The Rhodesia Herald,
June 23, 1979
THE new agreement between Salisbury City Council and Heinrich’s Chibuku Breweries on the sale of traditional beer in Salisbury will improve profits for the municipality and be to the best advantage of the African population, says Councillor Norman Henry, chairman of the Rufaro Brewery committee.
The council this week agreed to Heinrich’s leasing the Rufaro Brewery and brewing both the council’s Rufaro beer and their own brand Chibuku, for sale through the municipal liquor outlets and other authorised permit holders.
In this agreement, to come into effect on September 1, the council has won some concessions and improvements on the deal which it originally approved on April 4, and then withdrew on April 26, when a motion to rescind the decision succeeded.
The rent on the Rufaro property will be $50 200 a year, as against $39 000 proposed in April, yielding a rent return of 8 percent on the combined value of the land and improvements.
The rent will be paid monthly in advance instead of annually in arrears, as the old agreement stipulated.

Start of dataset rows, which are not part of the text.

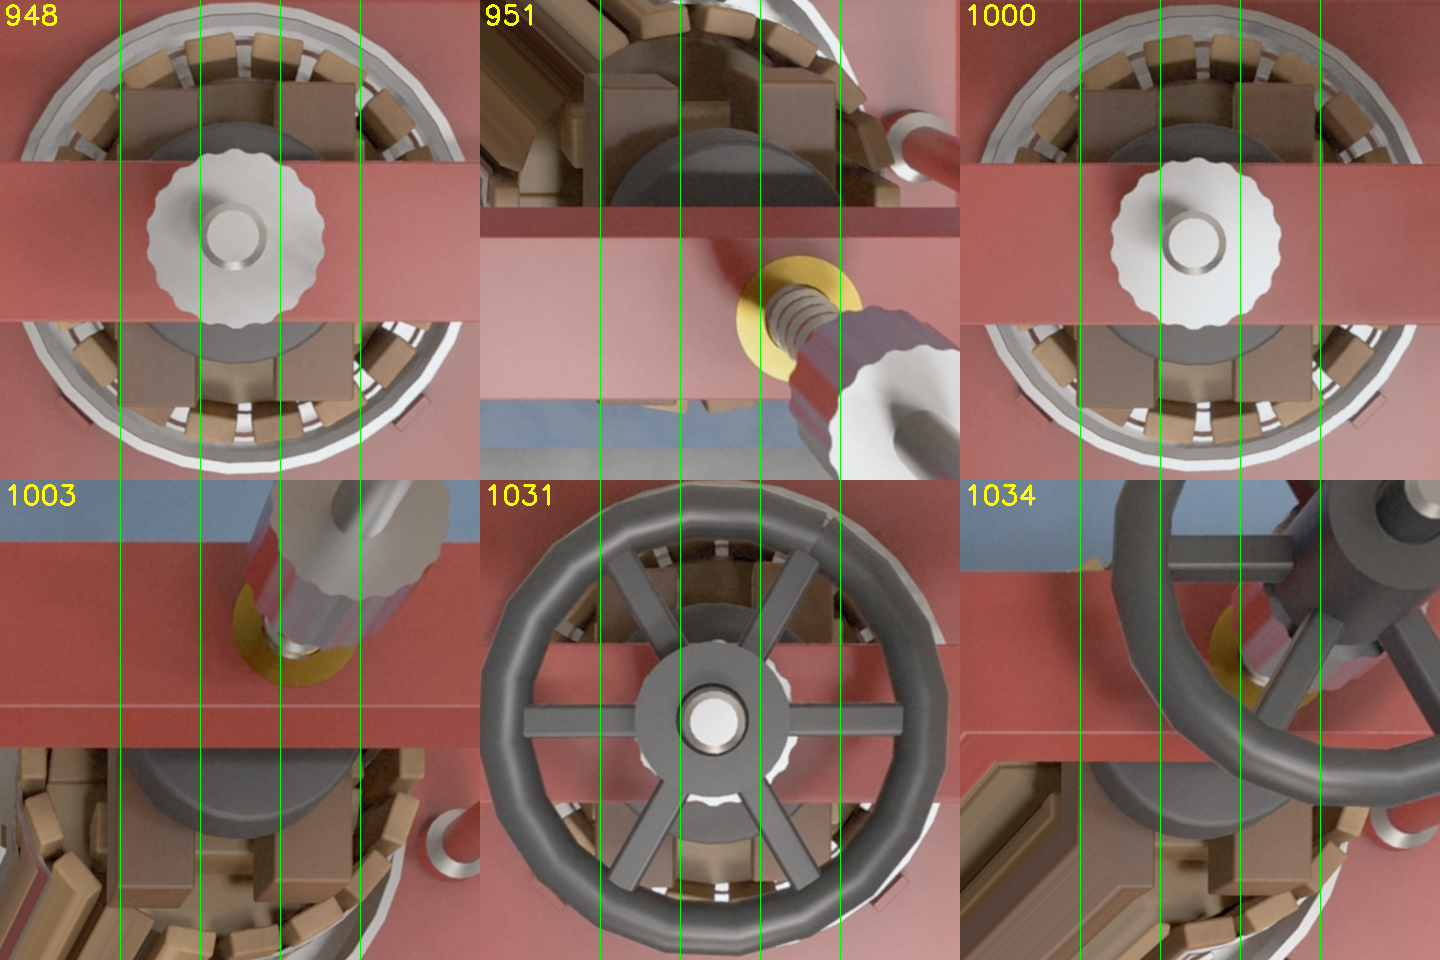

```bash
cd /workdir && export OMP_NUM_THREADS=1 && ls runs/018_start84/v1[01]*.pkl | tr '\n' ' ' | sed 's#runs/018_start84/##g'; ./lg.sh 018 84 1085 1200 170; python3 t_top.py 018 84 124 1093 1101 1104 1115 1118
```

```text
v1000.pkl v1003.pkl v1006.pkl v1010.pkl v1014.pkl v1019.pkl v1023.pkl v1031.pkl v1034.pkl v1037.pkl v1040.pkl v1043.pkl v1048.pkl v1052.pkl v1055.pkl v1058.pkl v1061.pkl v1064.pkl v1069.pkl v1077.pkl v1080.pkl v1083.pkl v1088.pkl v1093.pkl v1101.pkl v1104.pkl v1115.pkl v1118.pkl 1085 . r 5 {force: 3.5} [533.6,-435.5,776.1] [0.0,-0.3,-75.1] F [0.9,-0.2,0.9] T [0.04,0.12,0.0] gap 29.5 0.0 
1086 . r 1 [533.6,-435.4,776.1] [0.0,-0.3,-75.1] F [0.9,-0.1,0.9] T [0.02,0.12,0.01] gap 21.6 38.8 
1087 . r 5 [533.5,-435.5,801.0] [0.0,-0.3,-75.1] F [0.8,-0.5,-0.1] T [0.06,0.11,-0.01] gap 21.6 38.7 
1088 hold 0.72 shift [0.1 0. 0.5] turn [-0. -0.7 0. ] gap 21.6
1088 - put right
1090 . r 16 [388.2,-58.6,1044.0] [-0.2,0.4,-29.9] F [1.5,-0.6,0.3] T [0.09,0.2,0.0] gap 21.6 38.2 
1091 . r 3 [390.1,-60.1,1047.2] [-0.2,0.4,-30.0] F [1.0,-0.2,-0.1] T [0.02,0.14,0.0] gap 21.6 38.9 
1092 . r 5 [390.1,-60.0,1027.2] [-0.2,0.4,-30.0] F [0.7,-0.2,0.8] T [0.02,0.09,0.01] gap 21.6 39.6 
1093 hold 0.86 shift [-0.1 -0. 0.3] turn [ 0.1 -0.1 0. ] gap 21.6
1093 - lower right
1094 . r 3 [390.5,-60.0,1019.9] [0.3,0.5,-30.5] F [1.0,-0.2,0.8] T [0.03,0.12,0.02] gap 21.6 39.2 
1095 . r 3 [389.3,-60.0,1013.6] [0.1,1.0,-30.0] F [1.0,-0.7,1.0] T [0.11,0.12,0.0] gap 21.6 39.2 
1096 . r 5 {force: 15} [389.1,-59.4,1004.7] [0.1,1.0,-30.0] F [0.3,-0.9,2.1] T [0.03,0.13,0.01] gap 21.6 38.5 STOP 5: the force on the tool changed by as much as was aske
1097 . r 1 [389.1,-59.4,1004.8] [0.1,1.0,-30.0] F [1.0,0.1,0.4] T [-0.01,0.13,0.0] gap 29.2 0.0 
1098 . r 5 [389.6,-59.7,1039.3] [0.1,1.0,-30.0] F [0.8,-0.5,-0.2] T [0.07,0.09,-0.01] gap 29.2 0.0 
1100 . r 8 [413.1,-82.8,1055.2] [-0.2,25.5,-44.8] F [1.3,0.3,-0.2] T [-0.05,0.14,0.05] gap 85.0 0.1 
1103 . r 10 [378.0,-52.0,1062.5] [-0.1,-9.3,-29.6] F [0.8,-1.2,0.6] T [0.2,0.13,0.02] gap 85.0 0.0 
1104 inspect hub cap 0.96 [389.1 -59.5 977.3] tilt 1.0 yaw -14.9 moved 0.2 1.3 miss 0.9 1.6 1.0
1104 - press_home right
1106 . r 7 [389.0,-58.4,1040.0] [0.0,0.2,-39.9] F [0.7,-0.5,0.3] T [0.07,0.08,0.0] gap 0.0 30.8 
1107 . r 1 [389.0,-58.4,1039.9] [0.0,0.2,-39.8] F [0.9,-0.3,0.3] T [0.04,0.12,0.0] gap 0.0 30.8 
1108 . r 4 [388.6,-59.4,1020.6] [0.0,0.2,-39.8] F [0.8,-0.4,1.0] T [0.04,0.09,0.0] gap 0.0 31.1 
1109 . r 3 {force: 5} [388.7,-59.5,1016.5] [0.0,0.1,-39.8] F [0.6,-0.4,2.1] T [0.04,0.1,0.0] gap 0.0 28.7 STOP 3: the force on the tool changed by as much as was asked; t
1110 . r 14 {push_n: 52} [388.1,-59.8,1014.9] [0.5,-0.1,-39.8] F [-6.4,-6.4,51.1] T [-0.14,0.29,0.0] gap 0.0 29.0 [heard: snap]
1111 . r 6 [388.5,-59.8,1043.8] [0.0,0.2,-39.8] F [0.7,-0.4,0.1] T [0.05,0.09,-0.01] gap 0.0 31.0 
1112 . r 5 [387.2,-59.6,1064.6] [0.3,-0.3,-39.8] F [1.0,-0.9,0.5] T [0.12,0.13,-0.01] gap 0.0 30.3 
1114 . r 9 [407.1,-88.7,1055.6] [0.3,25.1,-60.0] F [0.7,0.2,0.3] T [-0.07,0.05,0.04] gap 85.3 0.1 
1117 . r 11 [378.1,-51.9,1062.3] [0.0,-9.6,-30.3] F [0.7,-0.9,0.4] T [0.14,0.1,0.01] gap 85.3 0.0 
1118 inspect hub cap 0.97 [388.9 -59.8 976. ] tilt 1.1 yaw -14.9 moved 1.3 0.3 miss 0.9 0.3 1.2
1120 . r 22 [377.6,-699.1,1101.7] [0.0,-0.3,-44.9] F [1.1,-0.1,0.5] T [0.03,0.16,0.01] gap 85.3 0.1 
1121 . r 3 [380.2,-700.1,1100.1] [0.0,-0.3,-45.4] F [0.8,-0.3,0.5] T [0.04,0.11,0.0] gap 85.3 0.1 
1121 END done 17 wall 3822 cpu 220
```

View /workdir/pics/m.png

The plant, equipment and transport fleet will be sold for $1,28 million, the same sum as set in the earlier agreement. The production stock will be bought at market value.
Heinrich’s also agreed under certain conditions to pay the council a minimum of $400 000 a year, so that total payments over 10 years would amount to at least $4 million, subject to a force majeure clause.
Under the previous agreement, the council would have received $400 000 a year for nine years, but not in the first year, subject to Heinrich’s profits reaching a certain level.
Another respect in which the city council’s interests have been safeguarded, is on the purchase of production plant and machinery after the lease has been terminated.
The lease conditions now provide that on termination – the lease is terminable on three years’ notice, but not within the first 10 years – the council may within three months buy all production plant and machinery from Heinrich’s at original cost less depreciation. Risk and profit on the plant and delivery of the plant will pass to the council.
Under the former agreement, Heinrich’s could remove the plant and machinery, or offer it to the council for sale.
If Heinrich’s wanted to remove the plant, they would have a six-month rent-free period in which to do this.
Mr Henry also gave the assurance that the agreement adequately safeguarded council employees’ interests.
Heinrich’s have undertaken to offer employment to all employees at present in their brewing and distribution sections, except those whose posts will be abolished or who will be discharged and claim enhanced pension benefits.
LESSONS FOR TODAY
Councils need to enter into strategic business agreements to generate additional revenue instead of relying on rates alone.
It is important for companies, organisations, and individuals to sell off or lease entities that have failed as a way of cutting costs and recouping revenue from such ventures.
In any sell-off, especially of companies and assets it is important to ensure that the welfare of the workers is looked after by ensuring that they are either adequately compensated or are taken on board by the new owners.
It used to be the responsibility of Council through City Marketing, later Rufaro Marketing, to collect revenue that would used to build clinics and schools.